For many investors, investment properties can be a solid addition to your portfolio. Real estate investments are an alternative asset to the more standard stock and bond investments in most portfolios.
In many cases, an investment property can provide an income stream, a hedge against inflation and overall portfolio diversification. Investing in property is different from other types of investments in that it is relatively illiquid, and you may have to obtain financing to make the investment.
If you're in the market to purchase an investment property, there are a few considerations you should keep in mind.
When purchasing real estate, it's often said that location is the main consideration—this is true with an investment property as well.
If you're looking into various types of rental units (an apartment building, a house, a condo unit(s) or others), make sure to look at the property’s location. How is the demand for housing in the area—is it an area where people want to live? There are many factors that can attract different types of people to the area; good schools can attract families, being close to a main business district in the city can be attractive for urban areas or it could be close in proximity to entertainment, shopping, dining, etc., which is desirable for another subset of people.
You'll want to fully understand the pros and cons of a property’s location prior to investing as this can have a big impact, not only on your ability to find tenants but also on the future value of the property if and when you'd like to sell.
Management and Ownership Issues
Before buying an investment property, make sure you're on top of the various issues connected with managing and owning the property.
Especially in the case of a property that will be rented to tenants, the property has to be managed. It will need to be maintained and new tenants will need to be found if a tenant decides to move out after the end of their lease. As a landlord, you need to ask yourself if you are willing and able to fix broken toilets, mow the lawn and do other maintenance on the property. How about collecting rent and finding new tenants? If these aren't tasks you're particularly up for handling yourself, it may make sense to hire an outside property management firm.
If you're interested in going the property management route, the ongoing costs of hiring the firm, plus the ongoing costs of maintaining the property should be factored into your purchasing decision and how much you're willing to pay as an investor.
The costs of maintaining and managing the property should be a key part of the cash flow analysis you do as a part of making the decision as to whether or not to invest in the property. Other components of the cash flow analysis can include:
- What will the costs be, if any, to get the property ready to be able to rent? This can vary widely from property to property but can be a sizable outlay that will need to be made prior to earning any rental income.

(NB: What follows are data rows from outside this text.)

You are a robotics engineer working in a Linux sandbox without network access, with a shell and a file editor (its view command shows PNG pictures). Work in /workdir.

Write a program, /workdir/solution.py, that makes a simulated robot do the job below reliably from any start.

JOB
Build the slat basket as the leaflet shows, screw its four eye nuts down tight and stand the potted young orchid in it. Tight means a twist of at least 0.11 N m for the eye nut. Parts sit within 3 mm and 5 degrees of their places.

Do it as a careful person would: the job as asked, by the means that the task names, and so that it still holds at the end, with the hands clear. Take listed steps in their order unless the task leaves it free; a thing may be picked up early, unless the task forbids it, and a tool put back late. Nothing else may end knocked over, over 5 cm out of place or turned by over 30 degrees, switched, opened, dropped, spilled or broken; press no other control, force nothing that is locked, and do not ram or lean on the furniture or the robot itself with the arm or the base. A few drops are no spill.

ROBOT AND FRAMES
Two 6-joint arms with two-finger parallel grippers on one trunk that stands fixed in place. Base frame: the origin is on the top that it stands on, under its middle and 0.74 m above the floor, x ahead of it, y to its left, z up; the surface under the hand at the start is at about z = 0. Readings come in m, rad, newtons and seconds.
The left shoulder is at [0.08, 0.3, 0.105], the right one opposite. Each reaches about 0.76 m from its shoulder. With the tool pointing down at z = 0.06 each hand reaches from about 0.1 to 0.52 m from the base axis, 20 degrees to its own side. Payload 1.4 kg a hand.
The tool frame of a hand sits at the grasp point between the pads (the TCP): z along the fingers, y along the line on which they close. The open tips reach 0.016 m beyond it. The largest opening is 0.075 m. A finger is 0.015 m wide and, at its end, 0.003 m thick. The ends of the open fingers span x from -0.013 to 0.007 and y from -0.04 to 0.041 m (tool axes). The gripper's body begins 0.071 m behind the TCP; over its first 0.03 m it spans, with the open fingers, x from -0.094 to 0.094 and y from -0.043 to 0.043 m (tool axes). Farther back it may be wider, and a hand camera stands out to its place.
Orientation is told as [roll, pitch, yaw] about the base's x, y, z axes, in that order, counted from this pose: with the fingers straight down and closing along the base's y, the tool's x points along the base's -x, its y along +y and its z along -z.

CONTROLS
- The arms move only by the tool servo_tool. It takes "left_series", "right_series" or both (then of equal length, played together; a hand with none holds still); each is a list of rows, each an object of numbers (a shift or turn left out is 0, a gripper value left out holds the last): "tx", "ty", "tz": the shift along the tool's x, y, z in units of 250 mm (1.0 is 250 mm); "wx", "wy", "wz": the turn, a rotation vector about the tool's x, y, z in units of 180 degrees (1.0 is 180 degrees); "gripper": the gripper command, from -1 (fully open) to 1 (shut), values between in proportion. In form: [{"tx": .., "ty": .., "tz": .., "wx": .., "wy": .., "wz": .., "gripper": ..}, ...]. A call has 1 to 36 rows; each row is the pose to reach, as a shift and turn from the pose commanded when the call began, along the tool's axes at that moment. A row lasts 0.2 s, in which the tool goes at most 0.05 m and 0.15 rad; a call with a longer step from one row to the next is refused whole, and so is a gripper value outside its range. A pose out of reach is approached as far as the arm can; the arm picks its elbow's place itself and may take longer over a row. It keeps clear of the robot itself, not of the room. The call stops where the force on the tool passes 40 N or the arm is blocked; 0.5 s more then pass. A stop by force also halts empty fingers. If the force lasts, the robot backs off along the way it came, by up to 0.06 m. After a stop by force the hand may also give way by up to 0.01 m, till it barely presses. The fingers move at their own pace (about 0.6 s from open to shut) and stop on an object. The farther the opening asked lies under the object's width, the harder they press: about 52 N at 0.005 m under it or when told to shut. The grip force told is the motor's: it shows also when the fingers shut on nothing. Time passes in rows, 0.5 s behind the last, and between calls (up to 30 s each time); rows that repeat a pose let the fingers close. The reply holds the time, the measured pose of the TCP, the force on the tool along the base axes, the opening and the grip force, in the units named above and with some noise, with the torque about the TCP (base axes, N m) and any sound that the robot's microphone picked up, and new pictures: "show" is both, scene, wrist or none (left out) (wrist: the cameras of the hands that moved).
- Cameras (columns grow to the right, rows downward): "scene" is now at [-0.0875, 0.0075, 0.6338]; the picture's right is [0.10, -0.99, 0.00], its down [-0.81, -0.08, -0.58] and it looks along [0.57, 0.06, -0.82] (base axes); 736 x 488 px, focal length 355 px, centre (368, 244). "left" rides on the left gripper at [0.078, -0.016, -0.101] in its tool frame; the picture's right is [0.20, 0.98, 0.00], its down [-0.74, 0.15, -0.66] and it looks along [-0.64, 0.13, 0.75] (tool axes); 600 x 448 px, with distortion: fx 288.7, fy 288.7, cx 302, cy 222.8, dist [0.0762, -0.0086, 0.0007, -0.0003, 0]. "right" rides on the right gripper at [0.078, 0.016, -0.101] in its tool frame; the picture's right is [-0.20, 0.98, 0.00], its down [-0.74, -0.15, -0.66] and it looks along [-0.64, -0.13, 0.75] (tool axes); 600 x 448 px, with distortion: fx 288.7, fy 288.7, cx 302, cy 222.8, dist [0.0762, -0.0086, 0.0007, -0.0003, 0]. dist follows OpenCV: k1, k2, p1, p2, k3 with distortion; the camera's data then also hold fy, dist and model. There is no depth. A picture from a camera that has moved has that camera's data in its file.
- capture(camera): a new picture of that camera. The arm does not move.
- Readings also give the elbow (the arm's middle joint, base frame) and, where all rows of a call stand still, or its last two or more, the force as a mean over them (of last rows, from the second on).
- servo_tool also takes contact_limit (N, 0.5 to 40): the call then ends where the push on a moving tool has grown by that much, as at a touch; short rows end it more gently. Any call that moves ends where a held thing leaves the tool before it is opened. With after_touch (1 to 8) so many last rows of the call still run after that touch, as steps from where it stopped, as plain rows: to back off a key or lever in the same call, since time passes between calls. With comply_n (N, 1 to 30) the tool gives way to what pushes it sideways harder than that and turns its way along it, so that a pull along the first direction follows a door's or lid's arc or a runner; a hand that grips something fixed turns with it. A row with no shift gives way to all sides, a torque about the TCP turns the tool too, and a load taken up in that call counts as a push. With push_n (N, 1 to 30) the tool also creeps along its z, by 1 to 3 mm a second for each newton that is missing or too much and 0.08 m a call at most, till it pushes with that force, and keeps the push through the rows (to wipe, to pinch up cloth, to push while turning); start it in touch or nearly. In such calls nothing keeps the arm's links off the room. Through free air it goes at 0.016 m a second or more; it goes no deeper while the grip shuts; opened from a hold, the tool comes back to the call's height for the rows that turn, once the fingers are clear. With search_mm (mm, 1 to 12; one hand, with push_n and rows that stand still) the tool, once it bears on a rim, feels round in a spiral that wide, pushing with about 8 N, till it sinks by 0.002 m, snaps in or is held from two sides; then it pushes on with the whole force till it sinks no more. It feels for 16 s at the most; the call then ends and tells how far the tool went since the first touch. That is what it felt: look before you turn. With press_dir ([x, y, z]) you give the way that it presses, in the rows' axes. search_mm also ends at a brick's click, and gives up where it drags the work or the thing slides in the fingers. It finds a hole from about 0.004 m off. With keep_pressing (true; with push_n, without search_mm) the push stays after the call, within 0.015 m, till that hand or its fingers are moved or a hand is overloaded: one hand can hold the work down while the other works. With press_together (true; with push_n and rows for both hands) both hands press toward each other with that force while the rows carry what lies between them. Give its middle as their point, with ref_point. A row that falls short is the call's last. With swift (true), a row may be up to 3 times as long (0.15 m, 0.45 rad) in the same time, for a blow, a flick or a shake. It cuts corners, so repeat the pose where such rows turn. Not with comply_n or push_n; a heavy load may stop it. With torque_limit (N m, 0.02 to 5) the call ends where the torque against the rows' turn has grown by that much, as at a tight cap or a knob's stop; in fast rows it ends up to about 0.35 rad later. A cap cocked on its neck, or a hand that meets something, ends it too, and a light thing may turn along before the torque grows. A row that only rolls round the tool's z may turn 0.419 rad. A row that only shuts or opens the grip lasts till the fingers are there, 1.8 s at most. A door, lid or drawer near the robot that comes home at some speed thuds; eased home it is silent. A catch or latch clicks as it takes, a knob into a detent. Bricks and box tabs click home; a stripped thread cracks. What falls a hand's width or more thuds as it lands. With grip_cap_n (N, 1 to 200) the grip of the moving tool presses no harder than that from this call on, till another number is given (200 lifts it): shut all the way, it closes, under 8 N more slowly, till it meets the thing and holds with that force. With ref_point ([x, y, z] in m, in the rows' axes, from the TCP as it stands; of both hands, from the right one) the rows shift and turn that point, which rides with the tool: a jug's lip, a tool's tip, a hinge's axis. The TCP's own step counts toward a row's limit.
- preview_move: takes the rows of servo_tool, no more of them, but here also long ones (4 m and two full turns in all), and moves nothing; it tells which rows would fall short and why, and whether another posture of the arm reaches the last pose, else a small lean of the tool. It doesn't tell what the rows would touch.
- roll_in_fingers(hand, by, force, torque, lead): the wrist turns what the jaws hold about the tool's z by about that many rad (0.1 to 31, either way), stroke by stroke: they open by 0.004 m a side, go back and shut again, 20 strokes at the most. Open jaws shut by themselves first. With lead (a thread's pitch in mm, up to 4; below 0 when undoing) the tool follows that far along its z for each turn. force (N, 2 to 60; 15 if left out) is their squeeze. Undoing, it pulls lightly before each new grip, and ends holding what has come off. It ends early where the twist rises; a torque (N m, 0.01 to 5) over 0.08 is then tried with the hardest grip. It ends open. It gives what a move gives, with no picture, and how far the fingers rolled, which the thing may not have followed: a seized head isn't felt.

- Will you be able to charge enough in rent to cover the costs of ownership such as taxes, mortgage payment, property management and others and still make an acceptable profit on the investment?
- An important part of this analysis is to ensure that you factor in all costs of purchasing and owning the property upfront to mitigate the impact of any potential negative financial surprises down the road.
When deciding whether to purchase an investment property, there are a number of investment-related issues to consider.
A key consideration is how the purchase of this investment property, and investment properties in general, fits with your overall investment strategy. If you're considering the purchase of your first investment property, your goal might be to diversify away from more traditional holdings like stocks, bonds, mutual and ETFs.
If you already invest in real estate, you'll want to consider how this property might fit with their existing investment real estate holdings.
You should also be prepared with how you'll be purchasing the property. If you'll be financing the purchase, you'll need to look at your credit score and the impact that may have on your ability to obtain financing at a favorable interest rate, or at all. You should also determine how much cash you're able to come up with for a down payment on the loan. The level of the monthly mortgage payment can have a major impact on determining whether this investment is financially viable for you.
Real estate is a relatively illiquid investment. Unlike mutual funds, stocks or ETFs, there is not an organized secondary market for real estate where you'll be able to readily ascertain a price for the property and sell at any point that you might need to. You should determine how this aspect could impact your financial situation and if you're able to tie up cash in this investment for a period that might entail a number of years.
Potential Risk Factors
Like any other investment, you need to weigh the risks of owning an investment property and assess whether or not you can absorb these risks. Some of these include:
- The potential for future increases in property taxes. Municipalities will reassess property values on a regular basis and taxes can go up for any number of reasons.
- Vacancies that occur over time as tenants move on. Any time the property is vacant represents a loss of cash flow that might be needed to pay the mortgage and other expenses of owning the property. You'll need to be able to sustain this hit to your cash flow from the investment.
- The impact of a downturn in the economy. This could impact investment properties in a variety of ways. This might cause the number of vacancies in the area to skyrocket, potentially forcing you to drastically lower the rent in order to attract and retain tenants. Or worse, this might result in prolonged vacancies for the property.
Investment properties can represent a solid investment for many people. Like any investment you may be considering it's important that you do a thorough analysis prior to making the investment to help ensure that it is a successful one for you.